Another year coming to a close. I’m starting to get flashbacks of myself around this time of every year, sprawled in some corner typing out the epilogue of my year and end up being overwhelmed with everything.

It happens every single year.

Instead of going out there, partying, & getting drunk in the real world, I snuggle into my spot, accompanied by my favourite mug of steaming hot tea (or coffee), and attempt to summarise my year.

And I get terrible writers’ block.

And I get clouded by all the emotions and events that took place over the entire year.

And I start over.

Only to realise that I am left with a minute to midnight, or completely gone past midnight.

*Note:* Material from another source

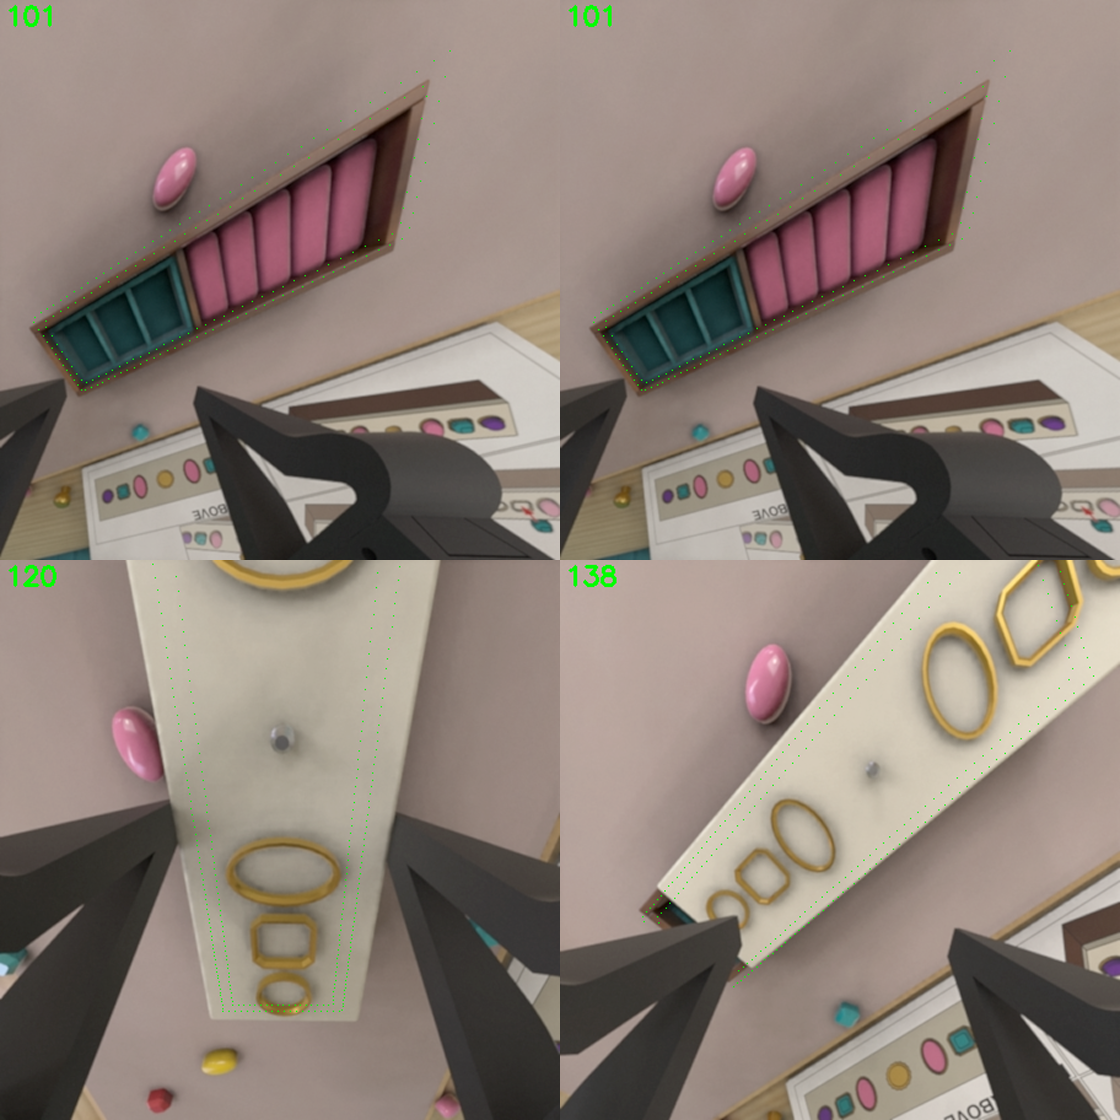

Not always successful, but at least I tried. And this year, I am trying again.

 

Just like every year, I’ve had my fair share of trials and tribulations. This year has indeed been a wild roller coaster ride, & I’m not entirely sure how best to word it. While most friends I know went through their quarter life crises, I was just so busy with life that I basically didn’t have time for a personal crisis. In fact, I found clarity in such uncertainty, it basically opened up my heart, mind & soul to so many possibilities.

Let’s list it:

  • I’ve graduated (beautifully).
  • I fell in love. ♥
  • I’ve gotten myself into a long distance relationship. It’s crazy and I love it.
  • I realised I actually do love my job, I love what I am doing every day, I love my old people. I love being their nurse.
  • I experienced the whole “moving on with the rest of your life starts with goodbye”, again.
  • I have to accept that you can never make other people understand everything you do, neither do you need to justify for it.
  • I may have burnt/scarred some bridges, but only because I know I cannot keep up. I’ve been completely let down by people whom I’ve held so dear, and if I may be completely honest, it has been so absolutely tiring to hold on. What else can I do, but to let go.
  • I made peace with myself – I wrote an entire dissertation on myself, as if I was trying to get to know me all over. It was kinda fun. I don’t think I’ve gotten to the end yet.
  • I allowed myself to cry buckets when I needed to.
  • I pampered myself, love myself loads & never let myself justify the nice things I do for me. Basically bought a lot of nice things for myself.
  • I’ve made big girl’s decisions that I never thought I’d have to make, just yet.
  • I am still queen of procrastination, sadly.
  • I also allowed myself to be a complete antisocial hermit, and spend all the time I needed, to be alone, to bask in the loneliness, to accept that some things you just got to do alone & to learn happiness in that solitude. Before you can brace yourself to face the world again.
  • I have to live with the fact that my LDR is like a constant countdown – always counting down to when we’ll meet; and when we finally do, the back of our minds counting down the days we have left together.
  • I got to travel a fair bit, thanks to the LDR.
  • But I also found home. 🙂
  • I am halfway there, a work in progress to make my dreams come true.

 

A bittersweet, amazing year overall. I have been waiting for this moment to pass for so long, only too excited to rush into 2016. I wouldn’t have made it through without all the wonderful people in my life (near or far) who chose to stay by my side despite my flaws and shortcomings. You know who you are.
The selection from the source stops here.